Perlu Keseragaman Pengenaan Sanksi

Dari seluruh ceramah Prof. Dr. H. Mohamad Surya, Mantan Ketua Umum Pengurus Besar Persatuan Guru Republik Indonesia (PGRI) yang saya ikuti pada berbagai daerah di Indonesia, 80% dia selalu mengatakan hal yang sama berulang-ulang, “Guru lebih rendah dibandingkan monyet.”

            Kalimat itu berangkat dari keprihatinannya terhadap kondisi guru di Indonesia saat ini yang cukup ketakutan dan dibatasi oleh adanya Ham yang membuat guru sulit mendidik murid-muridnya. Ketika guru mendisiplinkan muridnya, terancam oleh “pelanggaran Ham”. Ketika Sang Guru terjerat pelanggaran Ham, guru pun bisa dimasukkan dalam penjara.

            Dia bilang, “Monyet saja dilindungi undang-undang, guru tidak dilindungi undang-undang.”

            Memang ketika dia berbicara seperti itu selalu disambut oleh gerr para guru yang menjadi pendengarnya di mana-mana. Seolah-olah itu hanya sebuah banyolan, tetapi sesungguhnya memiliki kandungan makna yang membuat miris dan penuh kegetiran.

            Agar guru dapat mendidik murid-muridnya dengan lebih baik, baik dalam segi akademis maupun perilaku, perlu ada undang-undang atau aturan mengenai penerapan sanksi bagi murid yang dapat diberlakukan oleh setiap guru. Dengan demikian, guru mendapatkan perlindungan ketika menerapkan sanksi. Sanksi tersebut haruslah sesuai dengan kebutuhan bangsa Indonesia dan sesuai dengan nilai-nilai Indonesia serta mengarah pada penciptaan “sosok generasi yang diharapkan masa depan Indonesia”. Jangan terlalu mengekor pada kebiasaan orang lain karena mereka bukanlah kita. Keinginan kita berbeda dengan keinginan mereka. Kalau mereka “mengharamkan” hukuman fisik, kita membutuhkan hukuman fisik. Akan tetapi, hukuman fisik itu harus terukur dan disepakati. Jangan diserahkan kepada keinginan individu guru karena bisa terjadi pengenaan sanksi yang berlebihan.

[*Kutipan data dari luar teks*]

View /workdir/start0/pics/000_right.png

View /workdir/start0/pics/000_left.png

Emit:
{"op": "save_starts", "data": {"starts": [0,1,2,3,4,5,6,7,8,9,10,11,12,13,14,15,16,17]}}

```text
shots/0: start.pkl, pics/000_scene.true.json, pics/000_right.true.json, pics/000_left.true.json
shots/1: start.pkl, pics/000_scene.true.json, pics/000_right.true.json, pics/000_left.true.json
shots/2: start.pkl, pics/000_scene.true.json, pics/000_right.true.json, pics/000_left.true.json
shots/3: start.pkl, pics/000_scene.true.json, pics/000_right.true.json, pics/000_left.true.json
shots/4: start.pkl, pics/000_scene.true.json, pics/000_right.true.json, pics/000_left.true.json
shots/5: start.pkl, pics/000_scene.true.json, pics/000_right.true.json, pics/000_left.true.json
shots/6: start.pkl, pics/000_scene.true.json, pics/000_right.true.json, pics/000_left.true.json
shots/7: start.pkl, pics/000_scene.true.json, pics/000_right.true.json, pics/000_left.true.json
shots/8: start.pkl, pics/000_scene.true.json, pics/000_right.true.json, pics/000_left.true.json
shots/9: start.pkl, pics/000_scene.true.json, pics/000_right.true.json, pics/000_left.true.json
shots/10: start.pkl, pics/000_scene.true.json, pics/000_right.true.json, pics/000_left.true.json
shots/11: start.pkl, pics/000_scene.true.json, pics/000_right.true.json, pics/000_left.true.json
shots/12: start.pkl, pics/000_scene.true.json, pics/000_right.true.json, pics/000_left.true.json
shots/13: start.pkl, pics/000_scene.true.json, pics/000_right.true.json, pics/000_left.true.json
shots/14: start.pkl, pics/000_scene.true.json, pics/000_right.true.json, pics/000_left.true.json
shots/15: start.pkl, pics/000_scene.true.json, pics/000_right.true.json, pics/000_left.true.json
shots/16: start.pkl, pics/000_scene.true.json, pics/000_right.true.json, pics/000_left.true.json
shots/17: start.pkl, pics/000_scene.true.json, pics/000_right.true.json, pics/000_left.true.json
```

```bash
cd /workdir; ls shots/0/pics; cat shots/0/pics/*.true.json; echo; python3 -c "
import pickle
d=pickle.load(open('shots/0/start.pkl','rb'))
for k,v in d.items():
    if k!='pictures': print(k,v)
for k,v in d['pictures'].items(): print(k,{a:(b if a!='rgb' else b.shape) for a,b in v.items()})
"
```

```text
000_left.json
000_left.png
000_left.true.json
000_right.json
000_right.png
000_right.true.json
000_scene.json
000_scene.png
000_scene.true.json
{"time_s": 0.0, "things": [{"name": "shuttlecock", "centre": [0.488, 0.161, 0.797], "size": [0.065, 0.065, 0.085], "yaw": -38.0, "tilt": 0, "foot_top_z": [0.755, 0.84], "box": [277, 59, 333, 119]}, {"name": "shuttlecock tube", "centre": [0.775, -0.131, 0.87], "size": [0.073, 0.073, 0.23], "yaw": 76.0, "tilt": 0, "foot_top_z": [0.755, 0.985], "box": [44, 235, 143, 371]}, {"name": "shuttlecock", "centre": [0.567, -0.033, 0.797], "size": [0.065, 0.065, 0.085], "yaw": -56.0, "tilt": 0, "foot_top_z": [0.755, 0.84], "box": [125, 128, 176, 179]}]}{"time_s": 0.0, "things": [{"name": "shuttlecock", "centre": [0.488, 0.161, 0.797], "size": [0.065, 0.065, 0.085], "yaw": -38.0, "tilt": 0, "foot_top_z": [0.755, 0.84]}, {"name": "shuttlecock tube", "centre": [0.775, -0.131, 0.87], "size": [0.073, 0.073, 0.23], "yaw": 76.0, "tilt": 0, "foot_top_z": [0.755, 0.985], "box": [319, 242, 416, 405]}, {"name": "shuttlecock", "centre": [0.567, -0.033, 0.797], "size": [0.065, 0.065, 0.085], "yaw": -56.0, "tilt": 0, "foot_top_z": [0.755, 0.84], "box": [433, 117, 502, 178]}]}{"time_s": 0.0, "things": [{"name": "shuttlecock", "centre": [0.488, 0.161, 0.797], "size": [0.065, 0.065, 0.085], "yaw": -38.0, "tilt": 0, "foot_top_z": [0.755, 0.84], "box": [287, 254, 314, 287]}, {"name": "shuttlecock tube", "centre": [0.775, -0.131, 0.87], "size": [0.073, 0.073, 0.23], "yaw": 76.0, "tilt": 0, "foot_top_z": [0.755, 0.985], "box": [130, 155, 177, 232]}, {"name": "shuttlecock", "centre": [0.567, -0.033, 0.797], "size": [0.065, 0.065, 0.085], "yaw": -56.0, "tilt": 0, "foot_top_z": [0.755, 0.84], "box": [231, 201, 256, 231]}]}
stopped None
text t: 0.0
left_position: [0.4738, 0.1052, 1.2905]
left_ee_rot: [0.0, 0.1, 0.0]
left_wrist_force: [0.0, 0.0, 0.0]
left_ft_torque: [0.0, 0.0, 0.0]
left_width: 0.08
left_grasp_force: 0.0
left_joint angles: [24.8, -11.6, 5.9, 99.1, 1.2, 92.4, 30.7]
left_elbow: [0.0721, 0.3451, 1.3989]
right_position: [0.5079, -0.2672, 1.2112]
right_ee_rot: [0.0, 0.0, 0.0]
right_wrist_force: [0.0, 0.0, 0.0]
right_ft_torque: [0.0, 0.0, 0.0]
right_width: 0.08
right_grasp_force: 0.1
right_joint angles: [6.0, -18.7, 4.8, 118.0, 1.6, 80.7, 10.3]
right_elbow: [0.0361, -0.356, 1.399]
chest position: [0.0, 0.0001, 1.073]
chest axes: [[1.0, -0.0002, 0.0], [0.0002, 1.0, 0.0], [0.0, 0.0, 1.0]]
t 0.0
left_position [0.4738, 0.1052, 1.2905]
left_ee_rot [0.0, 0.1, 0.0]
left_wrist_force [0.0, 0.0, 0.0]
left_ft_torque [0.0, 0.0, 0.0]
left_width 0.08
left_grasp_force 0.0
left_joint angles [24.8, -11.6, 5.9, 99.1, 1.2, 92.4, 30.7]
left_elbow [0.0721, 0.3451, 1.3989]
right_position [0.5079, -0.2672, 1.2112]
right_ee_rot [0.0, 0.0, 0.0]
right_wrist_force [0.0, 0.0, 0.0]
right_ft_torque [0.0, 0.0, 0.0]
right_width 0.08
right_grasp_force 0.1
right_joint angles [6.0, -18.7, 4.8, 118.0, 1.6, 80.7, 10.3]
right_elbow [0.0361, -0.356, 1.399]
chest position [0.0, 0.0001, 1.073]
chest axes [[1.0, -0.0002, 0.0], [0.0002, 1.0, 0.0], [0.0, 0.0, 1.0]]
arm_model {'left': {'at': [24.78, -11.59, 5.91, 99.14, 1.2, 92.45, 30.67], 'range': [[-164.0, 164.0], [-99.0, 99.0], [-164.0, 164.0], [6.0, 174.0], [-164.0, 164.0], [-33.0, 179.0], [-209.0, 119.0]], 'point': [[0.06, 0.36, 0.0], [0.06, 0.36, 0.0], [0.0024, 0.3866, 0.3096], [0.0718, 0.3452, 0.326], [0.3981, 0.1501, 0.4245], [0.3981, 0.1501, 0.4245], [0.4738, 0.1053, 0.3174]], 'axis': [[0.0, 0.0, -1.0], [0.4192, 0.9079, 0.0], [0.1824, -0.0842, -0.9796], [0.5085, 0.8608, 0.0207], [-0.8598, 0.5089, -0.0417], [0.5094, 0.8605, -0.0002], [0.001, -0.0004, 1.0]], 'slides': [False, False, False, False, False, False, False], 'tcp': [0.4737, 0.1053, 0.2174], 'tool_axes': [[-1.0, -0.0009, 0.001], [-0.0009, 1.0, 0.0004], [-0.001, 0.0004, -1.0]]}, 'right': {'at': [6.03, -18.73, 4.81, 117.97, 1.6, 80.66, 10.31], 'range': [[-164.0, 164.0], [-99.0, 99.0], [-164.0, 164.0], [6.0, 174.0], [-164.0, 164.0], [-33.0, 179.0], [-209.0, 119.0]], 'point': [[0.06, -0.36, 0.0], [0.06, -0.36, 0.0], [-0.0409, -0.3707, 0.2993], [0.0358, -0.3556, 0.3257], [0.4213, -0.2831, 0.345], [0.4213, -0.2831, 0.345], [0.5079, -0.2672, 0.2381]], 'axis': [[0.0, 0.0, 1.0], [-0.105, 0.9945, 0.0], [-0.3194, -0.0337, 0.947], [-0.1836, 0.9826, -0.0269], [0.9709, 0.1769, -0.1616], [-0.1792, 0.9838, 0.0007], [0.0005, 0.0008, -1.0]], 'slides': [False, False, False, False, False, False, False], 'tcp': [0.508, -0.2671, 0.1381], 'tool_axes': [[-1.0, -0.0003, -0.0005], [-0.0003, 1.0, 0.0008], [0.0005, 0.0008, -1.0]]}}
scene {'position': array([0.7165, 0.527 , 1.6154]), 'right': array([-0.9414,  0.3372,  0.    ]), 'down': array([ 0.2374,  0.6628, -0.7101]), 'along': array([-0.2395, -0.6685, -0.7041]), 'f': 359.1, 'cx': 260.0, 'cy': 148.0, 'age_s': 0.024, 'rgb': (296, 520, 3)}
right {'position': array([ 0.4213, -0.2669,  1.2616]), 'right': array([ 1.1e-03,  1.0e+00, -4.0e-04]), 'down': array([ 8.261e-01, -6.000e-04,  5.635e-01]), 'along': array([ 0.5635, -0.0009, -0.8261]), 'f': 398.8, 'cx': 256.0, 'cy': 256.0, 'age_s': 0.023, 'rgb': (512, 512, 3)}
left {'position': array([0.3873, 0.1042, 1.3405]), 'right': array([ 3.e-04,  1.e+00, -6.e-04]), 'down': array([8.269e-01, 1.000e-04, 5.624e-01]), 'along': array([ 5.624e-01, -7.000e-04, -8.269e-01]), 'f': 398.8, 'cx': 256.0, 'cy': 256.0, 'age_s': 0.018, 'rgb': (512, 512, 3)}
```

            Saya juga tidak setuju dengan apa yang ayah saya lakukan pada murid-muridnya pada masa lalu, terlalu berlebihan. Sebaiknya, diatur dan disepakati.

            Siapa bilang hukuman fisik tidak boleh?

            Nabi Muhammad saw mengajarkan bahwa anak itu harus mulai diajari melaksanakan shalat pada usia 7 tahun dan harus dipukul jika pada usia 10 tahun belum melakukan juga shalat. Di sana ada hukuman fisik yang harus dilakukan. Akan tetapi, jika anak patuh, hukuman itu tidak perlu dilakukan.

            Dalam melaksanakan anjuran Nabi Muhammad saw, Abu Bakar ra dan Umar bin Khattab ra melakukannya dengan menggantungkan tali kulit pelana kuda di atas pintu rumahnya sebagai ancaman bagi anak-anak mereka jika tidak mau shalat atau berperilaku buruk. Dengan demikian, anak menjadi patuh untuk melakukan shalat dan tetap berperilaku baik. Akan tetapi, tidak pernah ada kisah bahwa keduanya, baik Abu bakar ra maupun  Umar bin Khattab ra pernah menggunakan tali kulit pelana kudanya untuk memukul anak-anaknya. Tali pelana itu hanya bergantung sebagai ancaman dan tak pernah ada kisah diturunkan untuk digunakan.

            Dengan adanya penerapan sanksi bagi murid yang disepakati dalam undang-undang, termasuk hukuman fisik, guru akan terlindungi dalam melaksanakan pendidikan. Di samping itu pun, tujuan pendidikan Indonesia bisa tercapai dengan lebih baik, bukan saja dalam hal kognitif, melainkan pula dalam segi afektif dan psikomotornya.

            Kalau masih ada orang tua atau murid yang mencak-mencak karena dihukum guru, tetapi sanksi yang diberikan sudah sesuai aturan yang sesuai pula dengan nilai-nilai keindonesiaan, bilang saja kepada mereka, “Kalau tidak mau dididik, jangan sekolah! Didik saja di rumah sendirian!”        


            Saya yakin bahwa sampai saat ini guru Indonesia cita-citanya sama, yaitu menginginkan anak didiknya berhasil menjadi orang yang baik dan berguna bagi agama, nusa, dan bangsa. Kebahagiaan mereka adalah jika telah melihat murid-muridnya menjadi manusia-manusia dan berprestasi bagi hidup dan kehidupan. Mereka tak pernah merasa tersaingi jika muridnya lebih baik hidupnya dibandingkan dirinya, tetapi para guru akan merasa berbahagia karena telah berhasil berperan serta dalam menciptakan sosok-sosok unggulan dalam hidup dan kehidupan ini.